Neat proof-of-concept though

digitalsushi 11 years ago

RedditStorage reminds me of a couple business models we tried out that tanked..

The first was a new business where we would go to trade shows, conventions, hell even fast food places, and just collect as many free beverages, condiments, napkins et cetera as possible. Then we'd sell them online.

The other one didn't do much better. We'd go to a Lowes Tool Rental, and just rent a bunch of tools and then re-rent them out of our truck in the parking lot. They had to have them back an hour before Lowes closed for the night.

Our current business model is, we go to bars and hit on people, and if we get their phone numbers, we add it to a subscription service where other people can have access to it.

Honestly, I feel we're no more in the wrong than RedditStorage is.. /s

tomphoolery 11 years ago

> RedditStorage uses an AES encryption algorithm which requires you to choose a password (e.g. "bunny")

Some people still don't know what a password is? =D

harel 11 years ago

What happens when someone uses this to pollute popular subreddits?

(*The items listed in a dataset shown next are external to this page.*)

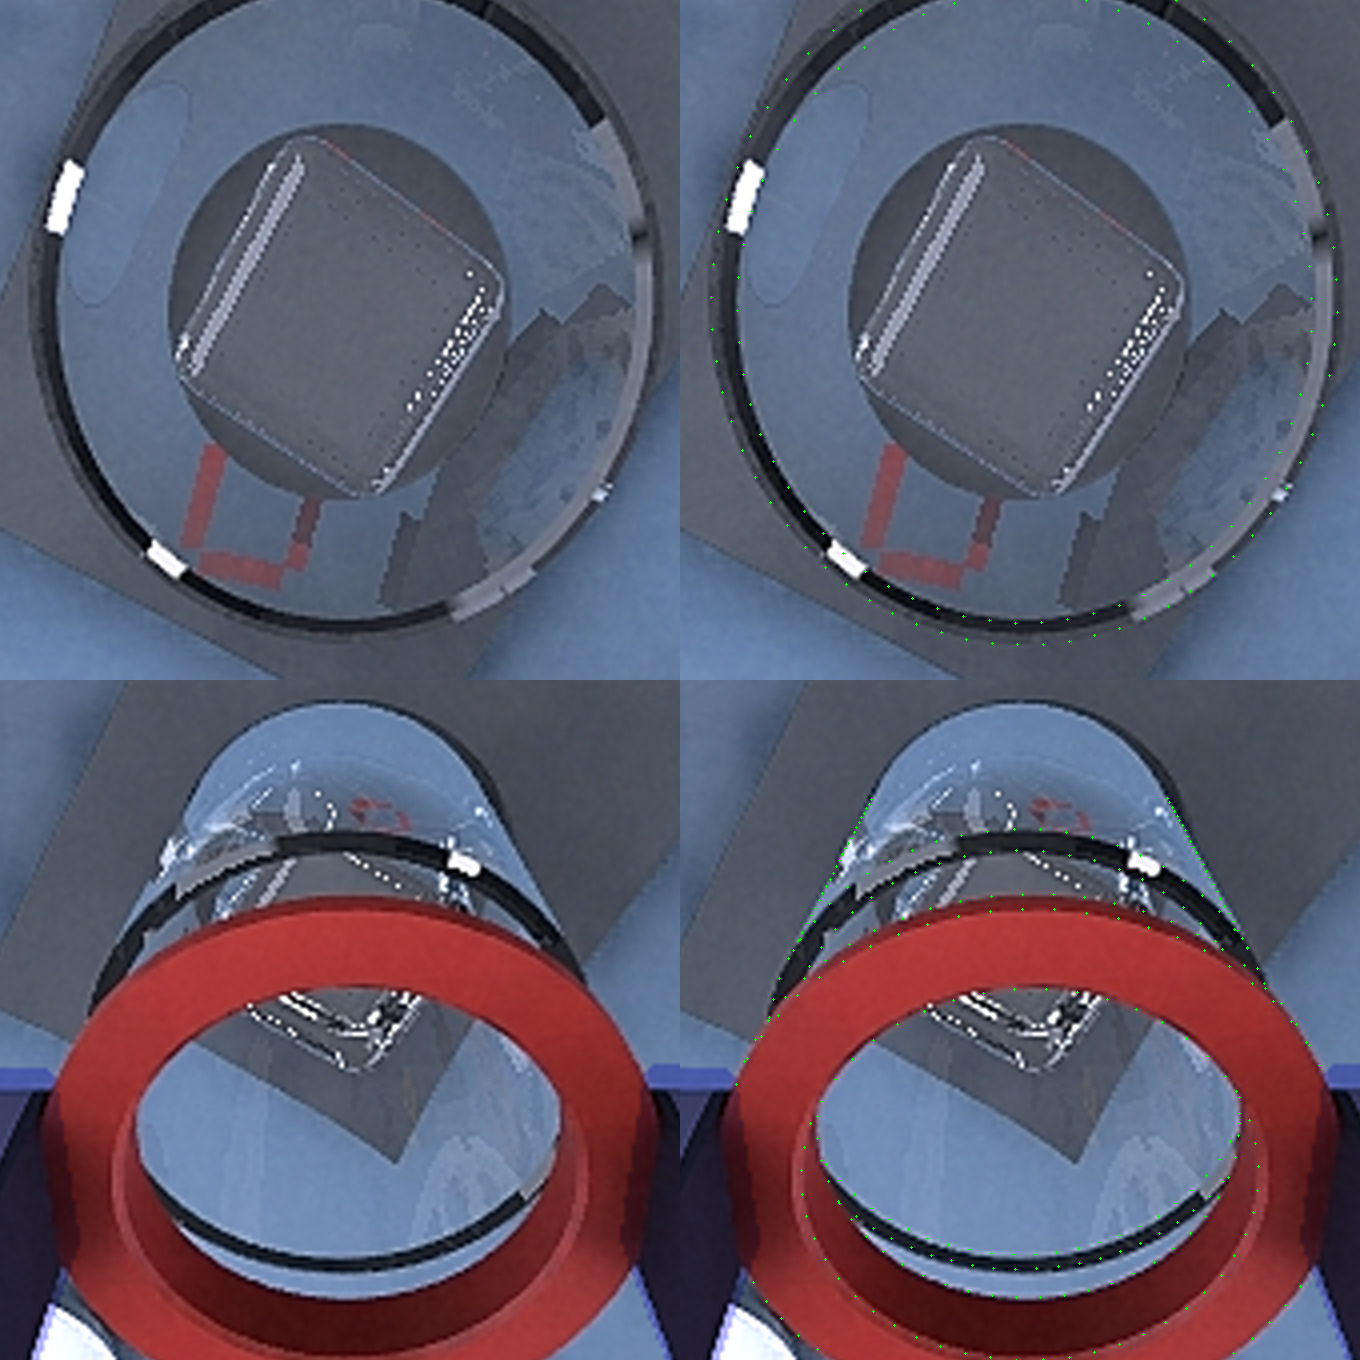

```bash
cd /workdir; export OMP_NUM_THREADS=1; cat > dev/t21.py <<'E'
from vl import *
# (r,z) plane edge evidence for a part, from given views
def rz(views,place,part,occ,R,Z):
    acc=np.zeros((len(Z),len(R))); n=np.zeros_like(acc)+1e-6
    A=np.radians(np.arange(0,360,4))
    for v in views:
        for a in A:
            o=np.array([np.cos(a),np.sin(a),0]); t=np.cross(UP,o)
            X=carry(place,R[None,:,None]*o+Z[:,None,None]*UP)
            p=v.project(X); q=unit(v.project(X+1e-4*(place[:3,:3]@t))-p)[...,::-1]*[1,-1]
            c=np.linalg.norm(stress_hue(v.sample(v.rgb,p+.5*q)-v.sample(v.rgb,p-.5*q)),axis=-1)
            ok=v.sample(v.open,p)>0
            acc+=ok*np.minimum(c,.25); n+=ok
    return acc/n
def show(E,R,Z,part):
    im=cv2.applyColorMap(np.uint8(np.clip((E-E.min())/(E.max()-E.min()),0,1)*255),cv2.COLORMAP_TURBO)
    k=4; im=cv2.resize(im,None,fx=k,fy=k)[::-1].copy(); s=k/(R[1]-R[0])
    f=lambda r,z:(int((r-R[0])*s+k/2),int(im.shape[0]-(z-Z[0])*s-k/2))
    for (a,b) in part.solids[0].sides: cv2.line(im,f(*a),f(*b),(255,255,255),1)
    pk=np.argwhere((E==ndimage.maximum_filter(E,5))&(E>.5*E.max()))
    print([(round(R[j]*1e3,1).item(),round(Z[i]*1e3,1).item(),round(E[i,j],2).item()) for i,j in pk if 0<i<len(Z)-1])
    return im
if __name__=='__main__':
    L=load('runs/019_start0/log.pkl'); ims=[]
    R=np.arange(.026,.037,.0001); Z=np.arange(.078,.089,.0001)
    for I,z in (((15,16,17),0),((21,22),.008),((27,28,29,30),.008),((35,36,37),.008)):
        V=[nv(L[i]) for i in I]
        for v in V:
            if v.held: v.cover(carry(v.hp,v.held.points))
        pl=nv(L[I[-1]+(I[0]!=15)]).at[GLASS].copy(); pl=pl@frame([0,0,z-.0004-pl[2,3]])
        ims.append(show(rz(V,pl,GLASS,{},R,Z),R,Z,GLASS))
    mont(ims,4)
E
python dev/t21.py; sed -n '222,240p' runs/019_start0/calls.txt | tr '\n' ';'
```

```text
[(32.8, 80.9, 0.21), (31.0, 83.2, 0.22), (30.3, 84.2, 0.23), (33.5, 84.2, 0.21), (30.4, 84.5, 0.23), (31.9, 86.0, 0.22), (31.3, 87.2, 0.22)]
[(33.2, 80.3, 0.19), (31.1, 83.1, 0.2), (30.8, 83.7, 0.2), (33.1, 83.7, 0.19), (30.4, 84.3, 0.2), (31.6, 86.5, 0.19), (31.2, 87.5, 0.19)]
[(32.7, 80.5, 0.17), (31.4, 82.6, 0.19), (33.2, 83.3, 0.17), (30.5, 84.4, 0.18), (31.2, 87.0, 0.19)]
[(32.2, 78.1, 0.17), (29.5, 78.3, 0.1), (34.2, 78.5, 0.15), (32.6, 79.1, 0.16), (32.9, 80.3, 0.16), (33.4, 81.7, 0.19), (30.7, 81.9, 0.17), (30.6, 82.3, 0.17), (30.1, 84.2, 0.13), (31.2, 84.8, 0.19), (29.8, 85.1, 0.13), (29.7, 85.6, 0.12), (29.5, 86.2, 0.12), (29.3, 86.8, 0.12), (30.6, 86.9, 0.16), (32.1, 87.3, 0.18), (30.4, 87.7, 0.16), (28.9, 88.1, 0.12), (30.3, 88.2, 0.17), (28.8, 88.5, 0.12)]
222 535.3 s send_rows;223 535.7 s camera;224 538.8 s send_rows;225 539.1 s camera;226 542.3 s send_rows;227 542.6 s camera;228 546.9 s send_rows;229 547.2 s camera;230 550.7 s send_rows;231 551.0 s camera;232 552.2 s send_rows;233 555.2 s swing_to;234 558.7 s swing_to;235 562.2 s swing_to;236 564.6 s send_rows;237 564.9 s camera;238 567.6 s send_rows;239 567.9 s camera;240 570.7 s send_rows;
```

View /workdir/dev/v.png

People will get pissed off...

  • scrrr 11 years ago

    I guess they will simply block the username and delete the comments.

vladtaltos 11 years ago

that is awesome in its complete disregard of reddit :) and a death sentence to itself if it gains popularity as reddit-admins will have to ban the accounts/discard the content :) so it's not that secure a storage idea...

nice little engineering work though. kudos.

mihau 11 years ago

Yeah, it can be done, but who the fuck needs that ?

spydum 11 years ago

does reddit not have some sort of posting throughput limit?